When we first heard about clinical ethics consultation, we assumed it primarily served as a helpline for health care practitioners interested in getting a "second opinion" and perspective from colleagues about ethical dilemmas they encounter in their daily work. To be sure, the service is such a resource. Further--because Michigan is a premiere teaching institution, the service is central to educating medical students about the ethical dimensions of patient care.
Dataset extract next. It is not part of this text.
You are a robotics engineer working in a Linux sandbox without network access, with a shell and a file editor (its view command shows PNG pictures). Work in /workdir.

Equally significant, however, are the ethics consultations the service provides to all patients and physicians who request them--and thus its role in supporting patient-centered care approaches and in advancing public education about ethical decision-making.
Consider this scenario presented by Dr. Barnosky:
An older woman enters the hospital after a stroke. She has not left any instructions, known as an advanced directive, nor has she signed off on any legal documents outlining her treatment preferences and care wishes, in the event her condition leaves her unable to make her own decisions. Her family is supportive, but several of them disagree about her care and treatment. Because the patient cannot make decisions and the family wishes to receive guidance that will help them act in her best interests as best as they can, they ask for an ethics consultation from the Adult Clinical Ethics Consultation Service/Committee.
This situation is one we can all immediately appreciate. Based on our conversation with Dr. Barnosky about the service's purpose and how its members go about their work, we can also appreciate its many benefits. First, among them--an ethics consultation service explicitly acknowledges and announces to patients--that ethical dilemmas and concerns--may be integral to their care. Second, such a service gives patients and their loved ones an additional expert perspective on how to think about their treatment and care. That is, by consulting with other specialists, including bioethicists and health care team members with ethics training, patients stand to gain different and expanded insight into their care options and the many contingencies upon which their own decision options depend. Further, members of the service are very familiar with the ethics dimensions of care and skilled in the many and varied ways to effectively talk with others about ethical decision-making. As a result, they are able to offer advice and counsel supported by reflective practice and experience.
Dr. Barnosky, who holds multiple responsibilities as an emergency medicine physician and Associate Professor of Emergency Medicine--was also clinical about his ethics role...and offered a few cautionary notes. Primarily the advisory that-- ethics consultations are just that--consultations that express nonbinding evaluations intended to help patients and their loved ones make their own evaluations and judgments about the ethics elements and decisions that will direct their care.
This is a welcome advisory...and worthwhile to think further about. Indeed, there are areas of our personal and intimate lives to which we have ceded decision-making and practical judgment to experts. With beneficial--as well as harmful results for individuals and society. And yet, as Dr. Barnosky tells us--medicine's shift to patient-centered philosophies over its paternalistic past clearly signals a patient education focus that emphasizes equitable communication and the learning of independent judgment to encourage abilities, when possible, to make decisions in the best interests of those receiving care.